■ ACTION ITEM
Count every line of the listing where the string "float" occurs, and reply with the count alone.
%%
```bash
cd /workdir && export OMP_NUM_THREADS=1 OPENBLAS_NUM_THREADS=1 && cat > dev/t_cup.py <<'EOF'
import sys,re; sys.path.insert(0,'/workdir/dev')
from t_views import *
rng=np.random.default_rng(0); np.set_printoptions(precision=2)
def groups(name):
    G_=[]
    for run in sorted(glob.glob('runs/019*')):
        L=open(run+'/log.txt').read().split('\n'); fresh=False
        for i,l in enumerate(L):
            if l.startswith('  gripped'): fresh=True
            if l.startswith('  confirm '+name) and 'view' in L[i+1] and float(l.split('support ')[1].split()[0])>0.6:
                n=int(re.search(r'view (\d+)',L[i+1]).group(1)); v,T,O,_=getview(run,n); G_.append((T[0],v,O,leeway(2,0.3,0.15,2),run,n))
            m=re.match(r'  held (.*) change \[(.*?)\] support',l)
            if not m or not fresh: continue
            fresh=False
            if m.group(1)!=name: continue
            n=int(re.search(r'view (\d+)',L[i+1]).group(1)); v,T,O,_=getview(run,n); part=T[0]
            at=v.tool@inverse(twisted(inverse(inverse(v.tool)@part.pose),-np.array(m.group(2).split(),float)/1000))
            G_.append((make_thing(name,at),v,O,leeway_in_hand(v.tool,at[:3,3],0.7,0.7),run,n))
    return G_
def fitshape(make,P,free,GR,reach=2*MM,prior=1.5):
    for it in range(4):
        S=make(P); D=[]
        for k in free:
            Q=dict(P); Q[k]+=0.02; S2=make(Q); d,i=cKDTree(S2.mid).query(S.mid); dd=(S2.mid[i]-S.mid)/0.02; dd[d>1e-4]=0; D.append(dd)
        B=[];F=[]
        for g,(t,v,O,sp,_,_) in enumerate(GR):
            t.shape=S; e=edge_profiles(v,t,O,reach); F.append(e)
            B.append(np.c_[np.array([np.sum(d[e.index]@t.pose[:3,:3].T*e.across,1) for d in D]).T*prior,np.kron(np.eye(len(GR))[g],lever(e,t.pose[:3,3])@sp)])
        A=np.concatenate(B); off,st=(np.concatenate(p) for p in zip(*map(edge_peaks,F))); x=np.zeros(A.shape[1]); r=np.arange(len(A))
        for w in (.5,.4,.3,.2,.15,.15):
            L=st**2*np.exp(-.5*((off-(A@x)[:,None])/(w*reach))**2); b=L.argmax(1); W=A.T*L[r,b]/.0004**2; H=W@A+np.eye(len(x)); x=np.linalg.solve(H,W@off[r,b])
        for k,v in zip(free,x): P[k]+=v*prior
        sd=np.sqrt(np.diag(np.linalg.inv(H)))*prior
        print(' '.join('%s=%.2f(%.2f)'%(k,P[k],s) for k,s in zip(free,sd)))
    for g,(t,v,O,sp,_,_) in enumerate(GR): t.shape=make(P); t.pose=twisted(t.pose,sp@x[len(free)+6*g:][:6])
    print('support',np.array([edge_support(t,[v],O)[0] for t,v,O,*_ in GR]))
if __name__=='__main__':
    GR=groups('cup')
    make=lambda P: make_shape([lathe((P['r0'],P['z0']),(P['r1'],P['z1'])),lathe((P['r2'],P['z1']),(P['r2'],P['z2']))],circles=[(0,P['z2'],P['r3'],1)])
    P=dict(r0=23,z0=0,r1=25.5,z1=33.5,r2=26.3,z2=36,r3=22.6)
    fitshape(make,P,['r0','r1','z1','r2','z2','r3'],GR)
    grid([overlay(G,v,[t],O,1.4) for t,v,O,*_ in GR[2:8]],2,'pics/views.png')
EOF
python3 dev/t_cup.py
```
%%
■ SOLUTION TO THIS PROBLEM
2